Unfortunately, the plasma tubes used in argon-ion lasers, along with the cooling water they require, produce high levels of laser-frequency noise. What is more, the relatively short lifetimes of these tubes made them impractical for use in an observatory. Finally, the power output of the lasers – while higher than a helium–neon laser – was short of the hundreds of watts that more advanced detectors were understood to require, thanks to the fact that at high frequencies the detector sensitivity is limited by shot noise.

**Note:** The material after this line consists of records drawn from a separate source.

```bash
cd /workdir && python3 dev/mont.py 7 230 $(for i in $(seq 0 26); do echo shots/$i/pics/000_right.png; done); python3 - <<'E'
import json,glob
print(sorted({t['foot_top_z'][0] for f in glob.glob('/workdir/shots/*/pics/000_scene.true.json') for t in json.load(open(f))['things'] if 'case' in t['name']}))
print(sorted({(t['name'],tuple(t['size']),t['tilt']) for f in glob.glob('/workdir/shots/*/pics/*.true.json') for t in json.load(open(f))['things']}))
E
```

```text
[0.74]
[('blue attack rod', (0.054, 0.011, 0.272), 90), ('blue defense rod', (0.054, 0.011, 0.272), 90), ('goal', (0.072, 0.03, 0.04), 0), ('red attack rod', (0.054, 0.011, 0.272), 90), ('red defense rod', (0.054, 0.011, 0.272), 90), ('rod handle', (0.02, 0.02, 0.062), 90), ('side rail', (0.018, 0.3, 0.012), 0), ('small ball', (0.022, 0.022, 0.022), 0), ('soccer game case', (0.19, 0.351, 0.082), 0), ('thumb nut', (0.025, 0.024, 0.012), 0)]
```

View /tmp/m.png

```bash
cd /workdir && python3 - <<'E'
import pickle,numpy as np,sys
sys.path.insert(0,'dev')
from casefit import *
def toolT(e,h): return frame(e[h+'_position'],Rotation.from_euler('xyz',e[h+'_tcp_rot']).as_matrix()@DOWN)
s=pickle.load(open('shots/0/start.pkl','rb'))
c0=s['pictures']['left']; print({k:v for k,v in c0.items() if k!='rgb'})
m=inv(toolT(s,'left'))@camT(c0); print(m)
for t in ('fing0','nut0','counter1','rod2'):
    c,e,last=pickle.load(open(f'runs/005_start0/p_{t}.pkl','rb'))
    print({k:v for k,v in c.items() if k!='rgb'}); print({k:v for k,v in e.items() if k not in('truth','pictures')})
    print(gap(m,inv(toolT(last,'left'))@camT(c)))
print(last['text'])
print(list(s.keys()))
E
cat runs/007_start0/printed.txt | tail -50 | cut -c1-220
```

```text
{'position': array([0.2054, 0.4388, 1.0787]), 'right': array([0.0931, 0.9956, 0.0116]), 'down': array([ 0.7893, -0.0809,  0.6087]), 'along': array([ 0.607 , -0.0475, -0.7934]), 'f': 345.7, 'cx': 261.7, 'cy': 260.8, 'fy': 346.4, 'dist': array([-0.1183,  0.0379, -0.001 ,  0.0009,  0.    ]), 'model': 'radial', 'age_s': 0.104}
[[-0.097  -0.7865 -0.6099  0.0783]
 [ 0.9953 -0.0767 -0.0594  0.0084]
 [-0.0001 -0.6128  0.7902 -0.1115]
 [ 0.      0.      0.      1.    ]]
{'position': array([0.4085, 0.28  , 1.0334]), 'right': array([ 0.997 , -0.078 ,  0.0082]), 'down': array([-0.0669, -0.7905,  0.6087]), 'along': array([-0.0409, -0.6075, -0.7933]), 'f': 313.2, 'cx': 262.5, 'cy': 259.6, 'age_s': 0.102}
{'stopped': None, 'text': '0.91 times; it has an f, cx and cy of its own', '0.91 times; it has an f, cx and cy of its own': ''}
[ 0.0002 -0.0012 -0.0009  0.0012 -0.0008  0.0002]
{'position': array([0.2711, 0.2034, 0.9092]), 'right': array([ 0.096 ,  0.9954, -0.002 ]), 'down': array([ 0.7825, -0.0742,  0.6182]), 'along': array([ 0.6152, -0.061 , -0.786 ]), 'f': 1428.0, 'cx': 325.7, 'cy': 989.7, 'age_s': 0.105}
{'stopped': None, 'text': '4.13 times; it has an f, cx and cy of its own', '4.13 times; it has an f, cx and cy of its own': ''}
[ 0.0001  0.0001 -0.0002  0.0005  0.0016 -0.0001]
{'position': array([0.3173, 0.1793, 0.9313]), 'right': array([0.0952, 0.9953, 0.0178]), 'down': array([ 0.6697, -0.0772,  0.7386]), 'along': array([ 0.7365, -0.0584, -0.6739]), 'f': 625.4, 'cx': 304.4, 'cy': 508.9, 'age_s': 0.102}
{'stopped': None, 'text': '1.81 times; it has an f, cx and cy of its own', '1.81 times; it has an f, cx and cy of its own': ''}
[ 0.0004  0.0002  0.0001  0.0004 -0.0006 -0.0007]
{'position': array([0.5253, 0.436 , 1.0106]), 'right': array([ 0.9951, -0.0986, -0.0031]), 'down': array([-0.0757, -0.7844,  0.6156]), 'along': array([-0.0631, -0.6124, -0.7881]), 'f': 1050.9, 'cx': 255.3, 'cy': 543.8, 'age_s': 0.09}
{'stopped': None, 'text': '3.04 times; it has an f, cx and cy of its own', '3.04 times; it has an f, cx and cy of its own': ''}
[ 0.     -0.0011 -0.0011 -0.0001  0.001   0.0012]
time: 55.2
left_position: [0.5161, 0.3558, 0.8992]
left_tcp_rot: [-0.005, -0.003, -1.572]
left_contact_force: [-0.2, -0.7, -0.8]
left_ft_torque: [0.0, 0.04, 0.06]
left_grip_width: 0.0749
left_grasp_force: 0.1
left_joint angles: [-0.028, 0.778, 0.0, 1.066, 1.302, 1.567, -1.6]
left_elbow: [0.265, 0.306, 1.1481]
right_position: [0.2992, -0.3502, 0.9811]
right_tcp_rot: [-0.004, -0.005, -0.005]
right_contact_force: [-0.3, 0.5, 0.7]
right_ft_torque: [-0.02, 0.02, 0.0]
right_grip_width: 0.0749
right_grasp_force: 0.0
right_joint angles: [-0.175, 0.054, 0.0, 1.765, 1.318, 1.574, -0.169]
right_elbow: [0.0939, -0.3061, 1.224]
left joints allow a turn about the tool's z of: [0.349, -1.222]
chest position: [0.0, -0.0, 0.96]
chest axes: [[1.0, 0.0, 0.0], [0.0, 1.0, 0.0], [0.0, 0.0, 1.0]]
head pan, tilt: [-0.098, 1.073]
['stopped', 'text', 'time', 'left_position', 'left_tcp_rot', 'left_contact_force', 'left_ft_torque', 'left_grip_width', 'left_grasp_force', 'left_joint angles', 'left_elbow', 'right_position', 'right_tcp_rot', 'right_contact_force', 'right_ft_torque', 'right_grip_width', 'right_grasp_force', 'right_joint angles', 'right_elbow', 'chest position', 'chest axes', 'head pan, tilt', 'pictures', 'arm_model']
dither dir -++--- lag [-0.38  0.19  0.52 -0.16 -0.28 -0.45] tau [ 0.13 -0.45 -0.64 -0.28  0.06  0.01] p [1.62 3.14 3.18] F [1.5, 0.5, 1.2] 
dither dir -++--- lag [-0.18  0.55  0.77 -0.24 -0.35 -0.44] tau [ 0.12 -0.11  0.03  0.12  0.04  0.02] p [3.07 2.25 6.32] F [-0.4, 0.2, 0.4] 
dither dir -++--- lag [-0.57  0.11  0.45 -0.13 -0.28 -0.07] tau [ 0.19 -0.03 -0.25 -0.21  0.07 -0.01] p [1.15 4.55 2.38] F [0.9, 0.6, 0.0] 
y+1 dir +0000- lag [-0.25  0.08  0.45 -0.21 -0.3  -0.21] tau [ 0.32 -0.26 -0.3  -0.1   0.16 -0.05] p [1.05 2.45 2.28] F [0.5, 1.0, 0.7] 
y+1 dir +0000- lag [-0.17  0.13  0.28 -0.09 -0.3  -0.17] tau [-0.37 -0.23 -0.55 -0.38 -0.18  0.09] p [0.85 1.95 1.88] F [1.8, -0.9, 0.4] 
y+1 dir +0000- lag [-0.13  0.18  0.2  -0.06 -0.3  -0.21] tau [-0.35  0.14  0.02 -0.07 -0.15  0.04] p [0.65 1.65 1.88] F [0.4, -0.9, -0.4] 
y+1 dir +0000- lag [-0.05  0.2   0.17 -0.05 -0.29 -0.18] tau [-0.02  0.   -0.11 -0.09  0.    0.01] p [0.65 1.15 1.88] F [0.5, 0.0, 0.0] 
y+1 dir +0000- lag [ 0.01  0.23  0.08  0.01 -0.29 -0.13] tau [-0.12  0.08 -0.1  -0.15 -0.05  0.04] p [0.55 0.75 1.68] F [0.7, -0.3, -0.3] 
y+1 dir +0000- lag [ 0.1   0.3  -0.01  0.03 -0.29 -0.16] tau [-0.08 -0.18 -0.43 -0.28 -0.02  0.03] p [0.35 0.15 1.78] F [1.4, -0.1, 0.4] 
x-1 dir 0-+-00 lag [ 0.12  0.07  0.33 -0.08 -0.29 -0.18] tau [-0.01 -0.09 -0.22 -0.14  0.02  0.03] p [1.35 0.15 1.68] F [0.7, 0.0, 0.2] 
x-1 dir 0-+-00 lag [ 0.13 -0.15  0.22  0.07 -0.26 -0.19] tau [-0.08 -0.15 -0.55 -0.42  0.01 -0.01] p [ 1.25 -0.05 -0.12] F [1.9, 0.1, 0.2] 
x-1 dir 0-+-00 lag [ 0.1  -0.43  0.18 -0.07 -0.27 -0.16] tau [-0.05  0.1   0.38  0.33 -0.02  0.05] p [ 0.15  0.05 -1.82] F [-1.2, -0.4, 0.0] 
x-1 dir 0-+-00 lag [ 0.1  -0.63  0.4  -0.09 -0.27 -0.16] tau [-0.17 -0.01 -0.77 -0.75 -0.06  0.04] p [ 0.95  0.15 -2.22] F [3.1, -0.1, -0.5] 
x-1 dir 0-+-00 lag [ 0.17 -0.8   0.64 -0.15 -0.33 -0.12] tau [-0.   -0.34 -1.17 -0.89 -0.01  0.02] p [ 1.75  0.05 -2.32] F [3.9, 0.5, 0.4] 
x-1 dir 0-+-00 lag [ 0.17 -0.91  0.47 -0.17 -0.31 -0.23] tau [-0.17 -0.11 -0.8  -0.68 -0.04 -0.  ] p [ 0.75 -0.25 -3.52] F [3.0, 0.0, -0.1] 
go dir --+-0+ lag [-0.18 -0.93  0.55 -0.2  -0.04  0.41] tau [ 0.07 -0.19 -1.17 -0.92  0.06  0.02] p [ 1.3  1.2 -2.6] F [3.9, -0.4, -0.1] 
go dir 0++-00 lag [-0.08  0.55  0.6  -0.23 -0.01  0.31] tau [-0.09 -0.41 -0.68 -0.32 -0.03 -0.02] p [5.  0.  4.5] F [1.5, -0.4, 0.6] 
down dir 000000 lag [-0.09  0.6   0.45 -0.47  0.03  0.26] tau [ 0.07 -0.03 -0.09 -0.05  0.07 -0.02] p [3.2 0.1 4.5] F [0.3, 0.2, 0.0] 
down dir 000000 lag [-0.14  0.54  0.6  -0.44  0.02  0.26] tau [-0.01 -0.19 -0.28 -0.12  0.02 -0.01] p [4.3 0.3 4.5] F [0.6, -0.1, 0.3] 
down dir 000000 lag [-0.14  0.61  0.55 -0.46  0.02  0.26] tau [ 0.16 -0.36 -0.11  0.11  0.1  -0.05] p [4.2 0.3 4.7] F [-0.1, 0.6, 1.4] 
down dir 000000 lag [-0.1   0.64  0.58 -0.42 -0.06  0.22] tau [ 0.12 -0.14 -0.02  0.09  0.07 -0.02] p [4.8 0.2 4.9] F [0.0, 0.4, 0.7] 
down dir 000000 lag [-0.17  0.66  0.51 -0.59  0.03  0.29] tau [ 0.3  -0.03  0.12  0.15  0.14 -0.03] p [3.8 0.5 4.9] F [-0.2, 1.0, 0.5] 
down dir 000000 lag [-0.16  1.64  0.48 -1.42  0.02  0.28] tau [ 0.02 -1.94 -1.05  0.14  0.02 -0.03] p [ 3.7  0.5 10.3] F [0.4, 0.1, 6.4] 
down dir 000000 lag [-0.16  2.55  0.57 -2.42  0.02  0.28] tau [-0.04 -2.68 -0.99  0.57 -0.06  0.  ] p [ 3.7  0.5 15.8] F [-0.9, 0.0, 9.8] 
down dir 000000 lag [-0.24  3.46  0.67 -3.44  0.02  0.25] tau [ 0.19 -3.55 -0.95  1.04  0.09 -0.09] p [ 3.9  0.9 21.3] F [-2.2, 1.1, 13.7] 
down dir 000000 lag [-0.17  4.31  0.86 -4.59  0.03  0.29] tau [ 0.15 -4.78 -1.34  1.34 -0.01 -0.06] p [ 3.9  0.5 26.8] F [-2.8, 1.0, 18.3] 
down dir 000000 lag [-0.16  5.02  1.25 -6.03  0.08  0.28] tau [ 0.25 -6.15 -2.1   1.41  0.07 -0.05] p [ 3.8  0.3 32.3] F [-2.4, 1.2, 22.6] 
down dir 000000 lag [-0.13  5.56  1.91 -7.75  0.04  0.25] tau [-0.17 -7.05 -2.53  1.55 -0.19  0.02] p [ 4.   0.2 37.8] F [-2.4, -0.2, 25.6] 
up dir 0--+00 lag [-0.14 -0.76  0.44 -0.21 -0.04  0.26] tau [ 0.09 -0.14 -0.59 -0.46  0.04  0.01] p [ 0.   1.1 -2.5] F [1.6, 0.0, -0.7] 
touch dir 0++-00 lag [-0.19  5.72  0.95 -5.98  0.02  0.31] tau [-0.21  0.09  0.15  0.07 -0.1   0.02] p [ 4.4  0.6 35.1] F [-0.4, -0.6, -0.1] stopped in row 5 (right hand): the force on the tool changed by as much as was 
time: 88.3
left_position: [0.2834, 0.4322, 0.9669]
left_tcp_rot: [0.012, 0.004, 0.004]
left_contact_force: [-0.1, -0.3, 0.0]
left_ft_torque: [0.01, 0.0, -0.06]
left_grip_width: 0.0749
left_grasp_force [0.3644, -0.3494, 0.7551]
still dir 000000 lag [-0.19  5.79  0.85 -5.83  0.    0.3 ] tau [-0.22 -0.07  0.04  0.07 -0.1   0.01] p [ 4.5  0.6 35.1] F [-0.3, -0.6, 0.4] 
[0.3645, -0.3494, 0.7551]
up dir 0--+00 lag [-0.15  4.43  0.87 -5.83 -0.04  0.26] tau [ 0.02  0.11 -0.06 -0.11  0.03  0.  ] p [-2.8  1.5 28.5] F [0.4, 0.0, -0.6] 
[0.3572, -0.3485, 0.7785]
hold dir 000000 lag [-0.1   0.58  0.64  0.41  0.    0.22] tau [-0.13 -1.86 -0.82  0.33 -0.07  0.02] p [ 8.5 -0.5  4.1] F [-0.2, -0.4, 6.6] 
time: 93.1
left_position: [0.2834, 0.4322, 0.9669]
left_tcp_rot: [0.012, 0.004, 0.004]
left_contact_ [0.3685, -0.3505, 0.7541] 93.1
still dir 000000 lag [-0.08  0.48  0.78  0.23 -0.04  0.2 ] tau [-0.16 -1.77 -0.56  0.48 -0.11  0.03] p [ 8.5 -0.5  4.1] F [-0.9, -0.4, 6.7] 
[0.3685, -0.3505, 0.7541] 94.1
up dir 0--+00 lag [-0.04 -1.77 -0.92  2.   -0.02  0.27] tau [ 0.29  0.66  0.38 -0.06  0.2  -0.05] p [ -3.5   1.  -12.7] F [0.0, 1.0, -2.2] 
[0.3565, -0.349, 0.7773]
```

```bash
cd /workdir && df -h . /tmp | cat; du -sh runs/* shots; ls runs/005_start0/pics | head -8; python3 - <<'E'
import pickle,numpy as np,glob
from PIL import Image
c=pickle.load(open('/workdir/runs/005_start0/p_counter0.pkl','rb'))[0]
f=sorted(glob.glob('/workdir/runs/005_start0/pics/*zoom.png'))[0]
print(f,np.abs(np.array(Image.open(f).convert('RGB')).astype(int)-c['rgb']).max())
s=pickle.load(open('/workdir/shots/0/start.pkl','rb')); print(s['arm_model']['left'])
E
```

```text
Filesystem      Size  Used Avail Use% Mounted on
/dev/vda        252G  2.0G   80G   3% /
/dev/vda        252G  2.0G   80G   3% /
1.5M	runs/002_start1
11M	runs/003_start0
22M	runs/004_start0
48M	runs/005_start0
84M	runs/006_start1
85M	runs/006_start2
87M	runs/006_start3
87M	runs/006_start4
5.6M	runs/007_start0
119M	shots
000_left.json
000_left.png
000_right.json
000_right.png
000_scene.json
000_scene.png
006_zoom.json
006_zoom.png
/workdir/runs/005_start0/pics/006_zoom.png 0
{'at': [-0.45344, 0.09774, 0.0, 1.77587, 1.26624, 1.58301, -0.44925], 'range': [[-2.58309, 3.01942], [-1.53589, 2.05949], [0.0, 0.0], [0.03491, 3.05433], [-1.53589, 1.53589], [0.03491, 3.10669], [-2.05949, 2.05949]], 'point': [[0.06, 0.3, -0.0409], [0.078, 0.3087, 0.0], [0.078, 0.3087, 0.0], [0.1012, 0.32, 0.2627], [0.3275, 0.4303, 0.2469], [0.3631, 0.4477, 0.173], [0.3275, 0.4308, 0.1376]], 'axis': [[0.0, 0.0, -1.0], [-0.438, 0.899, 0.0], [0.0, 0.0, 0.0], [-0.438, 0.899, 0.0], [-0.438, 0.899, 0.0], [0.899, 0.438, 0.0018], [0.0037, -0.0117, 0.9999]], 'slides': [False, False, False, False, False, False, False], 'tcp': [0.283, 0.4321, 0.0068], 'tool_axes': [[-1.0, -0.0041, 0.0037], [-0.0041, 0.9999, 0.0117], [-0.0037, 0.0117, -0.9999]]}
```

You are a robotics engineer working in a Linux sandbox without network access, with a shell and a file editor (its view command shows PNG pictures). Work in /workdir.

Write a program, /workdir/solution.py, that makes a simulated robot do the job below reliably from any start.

In the 1990s, as the current group of kilometre-scale observatories (LIGO in the US, VIRGO in Italy and GEO in Germany) were being planned and built, diode-pumped solid-state lasers became available. These lasers not only had much lower levels of frequency noise than argon-ion lasers, but also the potential to produce much higher power. Initially, their maximum power output was about 10 W, but improved diode-pumped lasers and the use of injection-locked power oscillators or master-oscillator power-amplifier configurations made 100 W-class lasers possible for a new generation of interferometers. These new interferometers will be deployed over the next few years at LIGO and VIRGO, and will use 200 W lasers. Meanwhile, GEO will use a squeezed-light technique to produce better shot-noise performance at lower laser power. For space-based instruments such as the Laser Interferometer Space Antenna (LISA), diode-pumped solid-state lasers were selected not for their high power potential but for their very high efficiency and reliability, characteristics that are especially important for a space-based mission.

It is not clear exactly what lasers or wavelengths will be required for future ground-based detectors. We may see slightly longer wavelengths selected that can be used with new mirror-substrate materials that are opaque at 1064 nm; equally well, we might see shorter wavelengths that allow us to use thinner mirror coatings, thus reducing the thermal noise produced. It is possible that as researchers begin to look for the “right” wavelength to optimize sensitivity, we will find that we need wavelengths that can only be produced via the nonlinear frequency conversion of solid-state lasers – and so our choice of lasers may continue to evolve.